Due percorsi diversi, una stessa passione per l’arte e un identico traguardo: il diploma di maturità con il massimo dei voti e la lode. Sono Luna Lugnani e Simone Sarr, studenti del Liceo artistico Morbelli dell’IIS Leardi di Casale Monferrato, che hanno concluso il loro percorso scolastico distinguendosi non solo per gli ottimi risultati, ma anche per la crescita personale e professionale maturata durante il quinquennio.
Per Luna la scelta del Liceo artistico è nata da una passione coltivata fin da bambina. «Ho sempre amato qualsiasi forma d’arte. Sono arrivata alle superiori con un forte interesse per la pittura e il disegno e, inizialmente, il fatto di non aver scelto un indirizzo tradizionale mi aveva spiazzata. Col tempo, però, ho scoperto discipline come la fotografia e il cinema, che oggi rappresentano alcuni dei miei principali interessi».
Un percorso che, secondo la studentessa, è stato arricchito soprattutto dalle numerose attività laboratoriali e dai progetti proposti dalla scuola. «Le esperienze di PCTO e quelle svolte all’interno dell’istituto mi hanno formato sia dal punto di vista professionale sia personale. Quest’anno, ad esempio, abbiamo ridisegnato la carta degli asili nido di Casale Monferrato, confrontandoci con un pubblico completamente diverso da quello a cui eravamo abituati. Anche iniziative come l’evento dedicato a Colombotto Rosso e le Giornate FAI mi hanno aiutata a crescere, a sbloccarmi e ad apprezzare ancora di più l’arte e l’architettura».
Soddisfatta del percorso svolto al Leardi, Luna ricorda anche con serenità l’esame di Stato. «A settembre, quando sono uscite le nuove modalità d’esame, sia noi studenti sia gli insegnanti avevamo molti dubbi. Poi, però, siamo arrivati preparati, soprattutto grazie al lavoro dei professori. L’orale mi ha dato molta soddisfazione perché era perfettamente in linea con il mio portfolio».

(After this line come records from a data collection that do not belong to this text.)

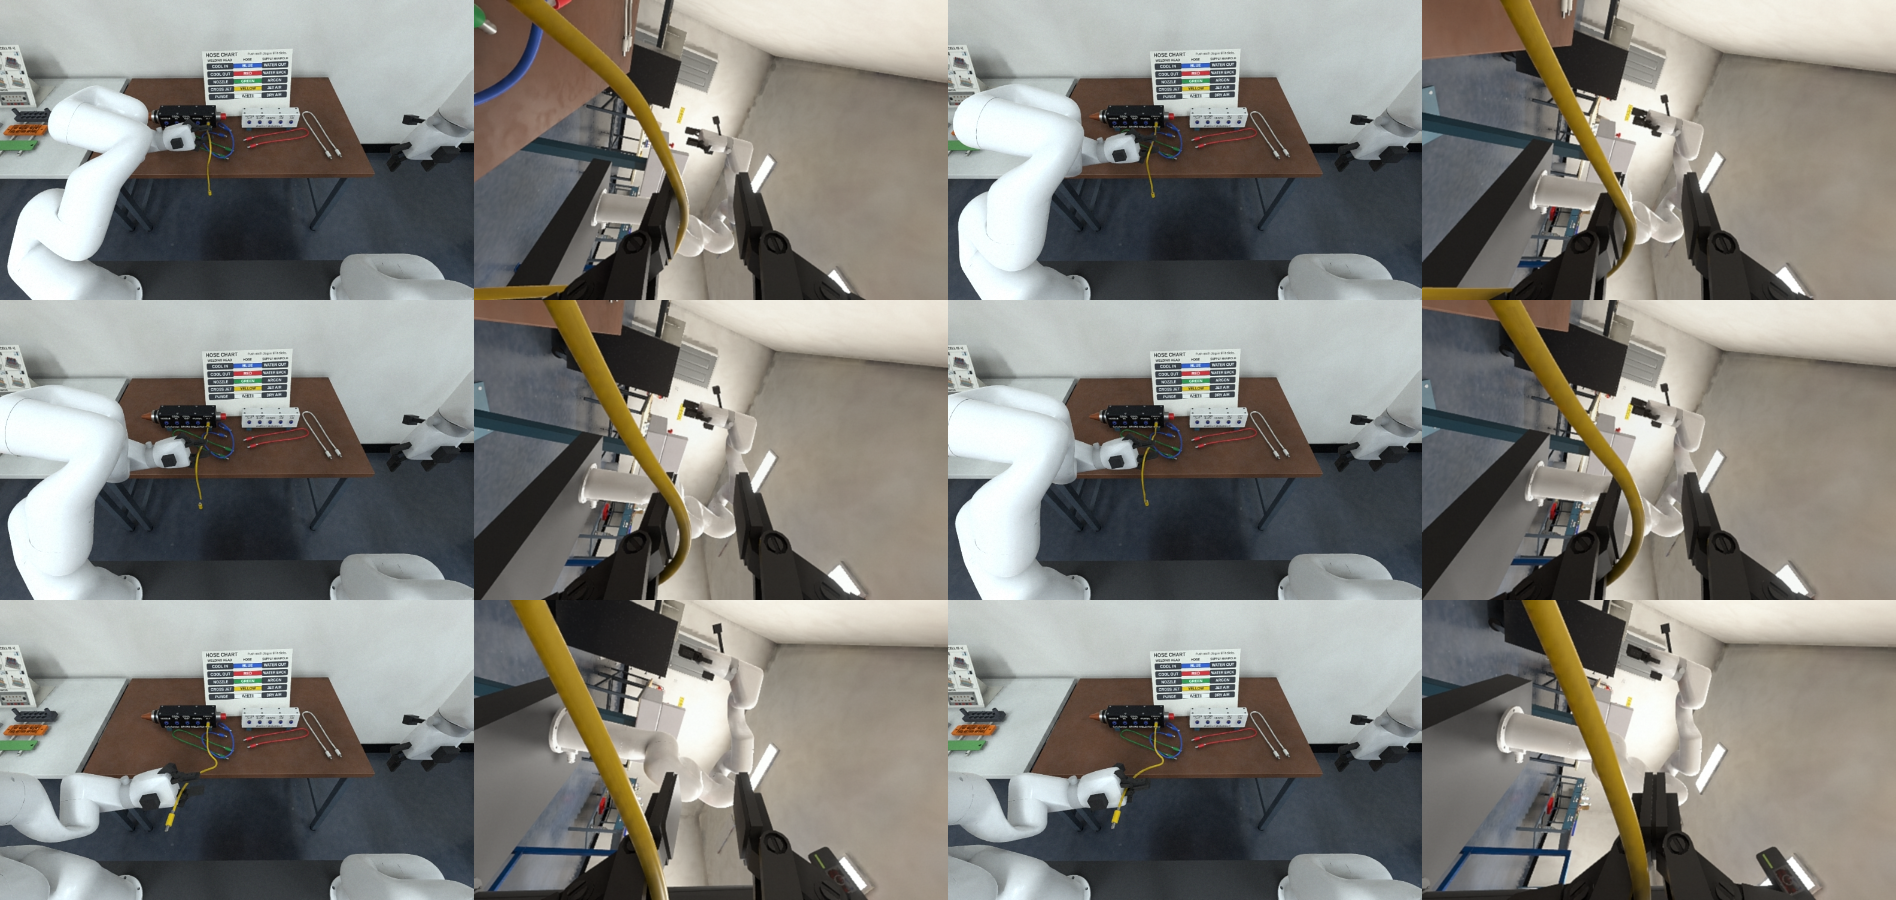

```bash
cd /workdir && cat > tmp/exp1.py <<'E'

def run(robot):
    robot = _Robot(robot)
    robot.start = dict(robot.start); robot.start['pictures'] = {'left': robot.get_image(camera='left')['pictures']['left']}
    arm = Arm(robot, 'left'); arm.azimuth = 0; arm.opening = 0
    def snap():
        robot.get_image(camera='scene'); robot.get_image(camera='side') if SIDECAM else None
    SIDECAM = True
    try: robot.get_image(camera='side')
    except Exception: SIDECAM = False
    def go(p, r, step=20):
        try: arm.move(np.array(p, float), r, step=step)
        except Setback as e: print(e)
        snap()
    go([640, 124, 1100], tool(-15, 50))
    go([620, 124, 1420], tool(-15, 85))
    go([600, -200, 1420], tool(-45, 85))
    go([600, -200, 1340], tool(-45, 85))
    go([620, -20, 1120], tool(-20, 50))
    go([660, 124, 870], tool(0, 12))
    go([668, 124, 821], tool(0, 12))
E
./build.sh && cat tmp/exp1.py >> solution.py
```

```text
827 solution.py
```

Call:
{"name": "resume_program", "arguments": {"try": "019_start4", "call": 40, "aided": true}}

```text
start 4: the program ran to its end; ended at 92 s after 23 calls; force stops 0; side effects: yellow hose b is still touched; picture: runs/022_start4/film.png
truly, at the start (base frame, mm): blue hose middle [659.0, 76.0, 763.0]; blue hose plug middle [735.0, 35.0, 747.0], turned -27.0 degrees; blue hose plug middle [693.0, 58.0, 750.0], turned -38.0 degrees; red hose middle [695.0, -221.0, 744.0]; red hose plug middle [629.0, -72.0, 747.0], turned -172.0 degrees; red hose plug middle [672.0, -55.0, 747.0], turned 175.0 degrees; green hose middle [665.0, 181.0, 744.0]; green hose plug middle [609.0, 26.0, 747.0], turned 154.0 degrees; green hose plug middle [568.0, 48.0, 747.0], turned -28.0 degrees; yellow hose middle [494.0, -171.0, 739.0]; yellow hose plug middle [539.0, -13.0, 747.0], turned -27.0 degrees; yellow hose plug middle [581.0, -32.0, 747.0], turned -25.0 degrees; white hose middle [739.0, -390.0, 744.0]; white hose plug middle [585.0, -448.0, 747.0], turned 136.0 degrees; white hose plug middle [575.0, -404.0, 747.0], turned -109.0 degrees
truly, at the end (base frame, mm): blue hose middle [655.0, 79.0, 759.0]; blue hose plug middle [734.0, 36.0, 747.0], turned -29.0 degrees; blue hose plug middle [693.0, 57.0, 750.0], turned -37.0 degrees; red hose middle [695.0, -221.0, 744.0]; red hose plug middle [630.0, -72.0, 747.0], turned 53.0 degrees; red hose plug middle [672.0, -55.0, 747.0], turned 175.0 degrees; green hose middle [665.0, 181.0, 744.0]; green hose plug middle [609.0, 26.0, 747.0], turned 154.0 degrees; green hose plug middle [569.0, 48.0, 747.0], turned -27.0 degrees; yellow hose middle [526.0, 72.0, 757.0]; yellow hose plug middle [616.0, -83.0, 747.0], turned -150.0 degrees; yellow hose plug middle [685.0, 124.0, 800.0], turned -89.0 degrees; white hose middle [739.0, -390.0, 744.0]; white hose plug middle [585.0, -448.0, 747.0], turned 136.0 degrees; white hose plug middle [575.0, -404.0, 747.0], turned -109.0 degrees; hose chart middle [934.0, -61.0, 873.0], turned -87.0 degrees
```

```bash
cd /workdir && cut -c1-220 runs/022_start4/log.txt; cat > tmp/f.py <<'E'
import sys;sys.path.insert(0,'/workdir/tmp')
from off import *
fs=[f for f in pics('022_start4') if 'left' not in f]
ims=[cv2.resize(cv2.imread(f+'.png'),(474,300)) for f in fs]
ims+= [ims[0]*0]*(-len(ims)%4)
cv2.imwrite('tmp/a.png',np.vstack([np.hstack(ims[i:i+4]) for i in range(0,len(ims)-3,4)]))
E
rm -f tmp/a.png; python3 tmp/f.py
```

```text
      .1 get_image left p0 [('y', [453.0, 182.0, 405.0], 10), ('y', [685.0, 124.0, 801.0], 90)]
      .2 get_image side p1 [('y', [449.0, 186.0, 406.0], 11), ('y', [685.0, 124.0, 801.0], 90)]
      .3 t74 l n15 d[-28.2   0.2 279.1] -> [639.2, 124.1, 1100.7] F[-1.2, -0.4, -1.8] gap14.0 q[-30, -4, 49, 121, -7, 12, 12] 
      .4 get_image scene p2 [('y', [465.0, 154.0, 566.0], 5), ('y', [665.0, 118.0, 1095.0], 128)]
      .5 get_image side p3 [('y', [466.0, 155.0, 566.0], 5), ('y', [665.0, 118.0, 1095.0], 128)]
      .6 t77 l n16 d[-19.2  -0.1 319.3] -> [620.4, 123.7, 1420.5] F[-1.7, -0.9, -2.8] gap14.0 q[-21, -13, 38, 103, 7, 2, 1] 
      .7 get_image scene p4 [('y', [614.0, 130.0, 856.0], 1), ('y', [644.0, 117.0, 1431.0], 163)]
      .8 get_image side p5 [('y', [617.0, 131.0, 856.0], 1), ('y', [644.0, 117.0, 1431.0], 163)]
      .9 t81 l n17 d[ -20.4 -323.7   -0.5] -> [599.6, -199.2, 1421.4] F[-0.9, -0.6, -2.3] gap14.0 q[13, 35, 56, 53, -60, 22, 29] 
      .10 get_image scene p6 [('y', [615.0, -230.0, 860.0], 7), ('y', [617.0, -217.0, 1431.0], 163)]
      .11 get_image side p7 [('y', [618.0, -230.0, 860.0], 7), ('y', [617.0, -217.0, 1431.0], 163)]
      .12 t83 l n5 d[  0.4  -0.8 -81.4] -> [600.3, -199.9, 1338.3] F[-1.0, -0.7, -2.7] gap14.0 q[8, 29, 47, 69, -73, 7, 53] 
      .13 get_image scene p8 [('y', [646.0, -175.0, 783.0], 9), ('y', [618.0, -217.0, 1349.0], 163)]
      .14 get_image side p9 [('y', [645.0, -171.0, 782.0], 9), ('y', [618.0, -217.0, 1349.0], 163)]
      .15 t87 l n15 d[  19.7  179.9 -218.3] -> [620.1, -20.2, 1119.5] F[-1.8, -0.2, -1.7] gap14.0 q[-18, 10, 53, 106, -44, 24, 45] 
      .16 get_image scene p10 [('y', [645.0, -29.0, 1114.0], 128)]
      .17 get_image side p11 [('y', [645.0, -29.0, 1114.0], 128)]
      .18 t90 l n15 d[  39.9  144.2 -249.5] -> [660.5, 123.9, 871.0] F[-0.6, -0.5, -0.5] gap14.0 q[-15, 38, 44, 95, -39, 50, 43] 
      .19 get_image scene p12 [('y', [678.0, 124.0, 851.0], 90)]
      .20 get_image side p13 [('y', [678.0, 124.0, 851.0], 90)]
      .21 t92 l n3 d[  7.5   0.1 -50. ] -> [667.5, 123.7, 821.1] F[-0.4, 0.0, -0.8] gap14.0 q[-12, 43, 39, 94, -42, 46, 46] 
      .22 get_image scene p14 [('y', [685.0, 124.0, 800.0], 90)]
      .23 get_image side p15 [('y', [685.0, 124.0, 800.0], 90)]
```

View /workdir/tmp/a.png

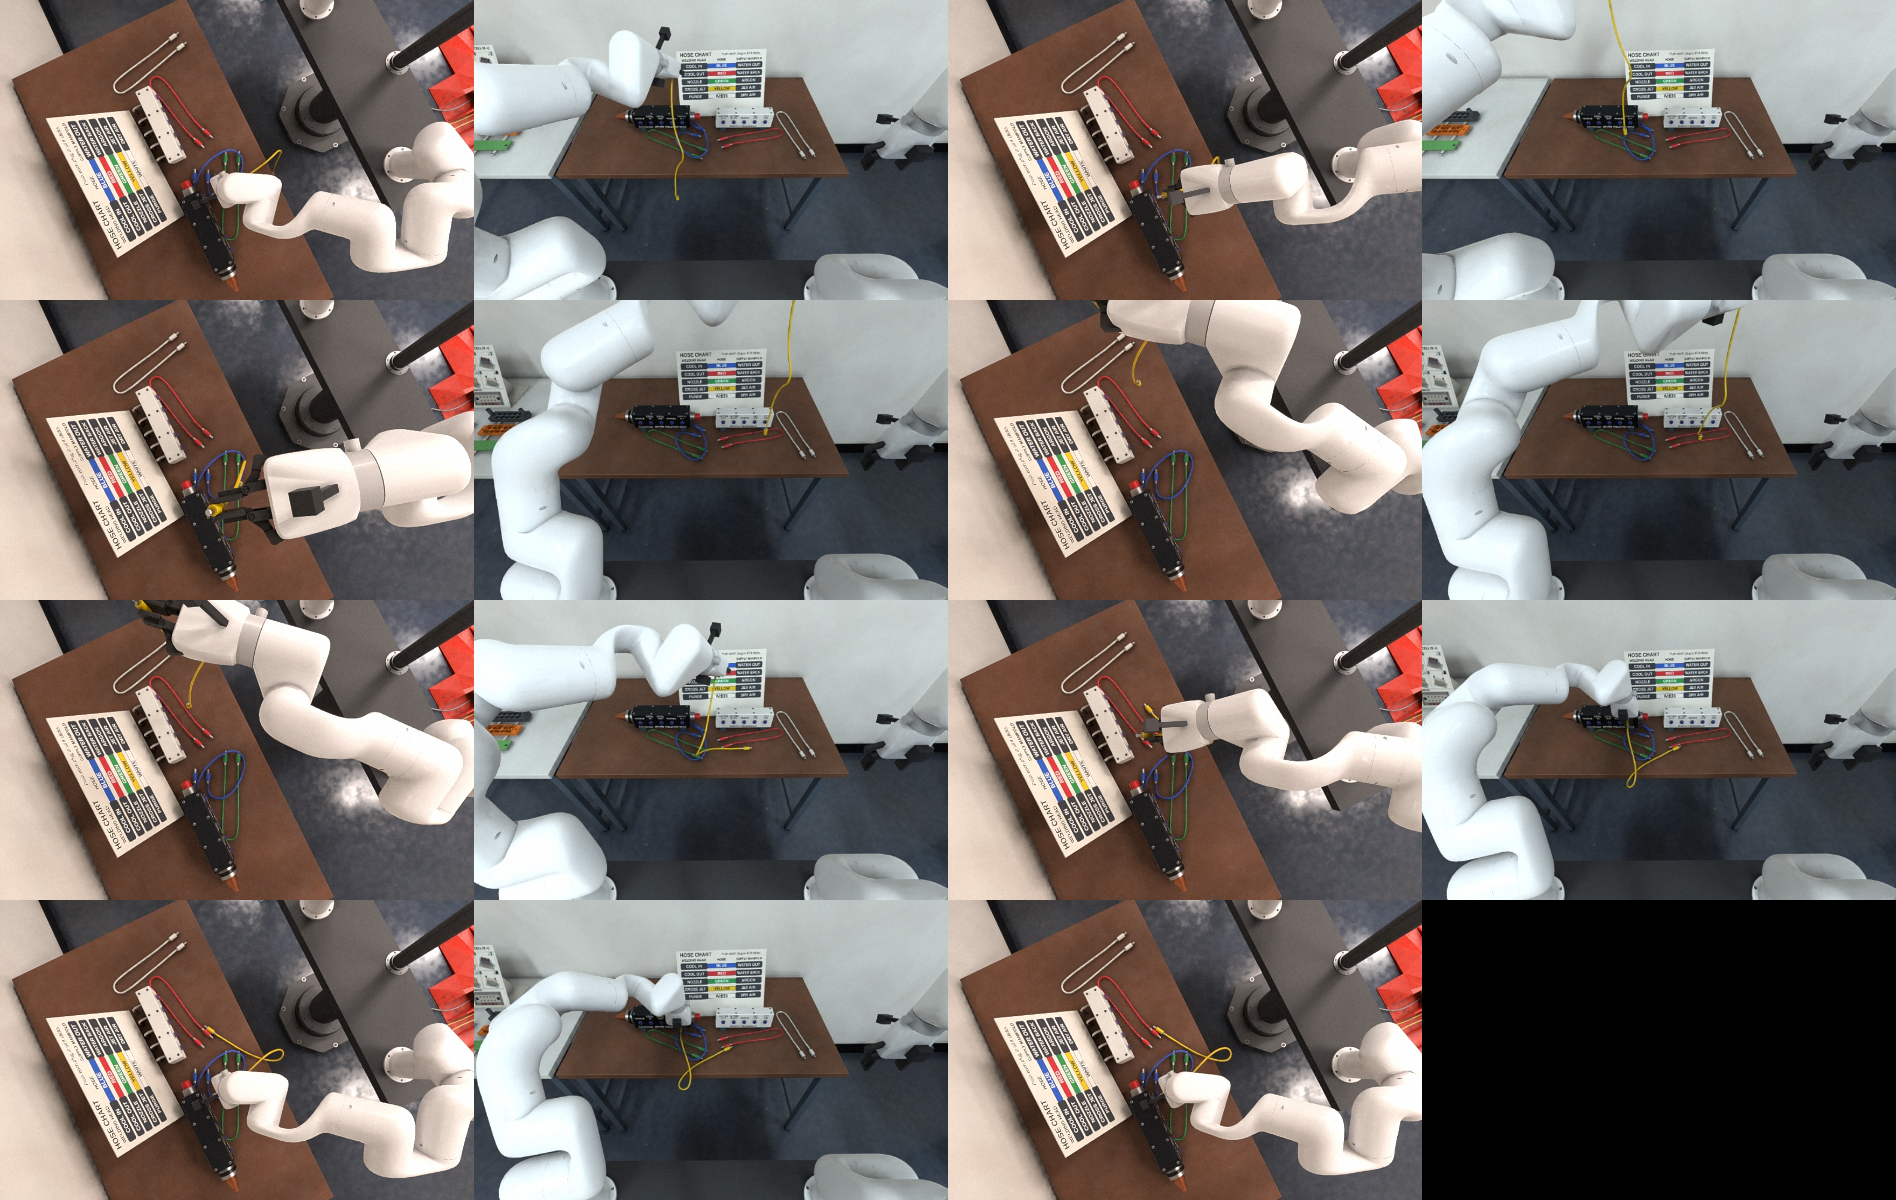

Particolarmente apprezzata anche la seconda prova, dedicata alla figura femminile nel Novecento. «Ho scelto di sviluppare il tema degli stereotipi legati alla figura femminile nel corso dei secoli. Era una traccia che permetteva di esprimere la propria creatività».
Il risultato finale è stato motivo di grande soddisfazione, anche se inatteso. «Ci speravo, ma non me lo aspettavo. Quando ho conosciuto i risultati degli scritti ho cercato di dare il massimo anche all’orale. Sono contenta anche perché tutta la classe ha ottenuto ottimi risultati: ognuno di noi ha saputo interpretare la stessa traccia in modo personale».
Per il futuro Luna sta valutando il percorso universitario più adatto, con l’intenzione di proseguire gli studi nell’ambito della fotografia e della comunicazione visiva, disciplina che negli anni è diventata il suo principale mezzo espressivo.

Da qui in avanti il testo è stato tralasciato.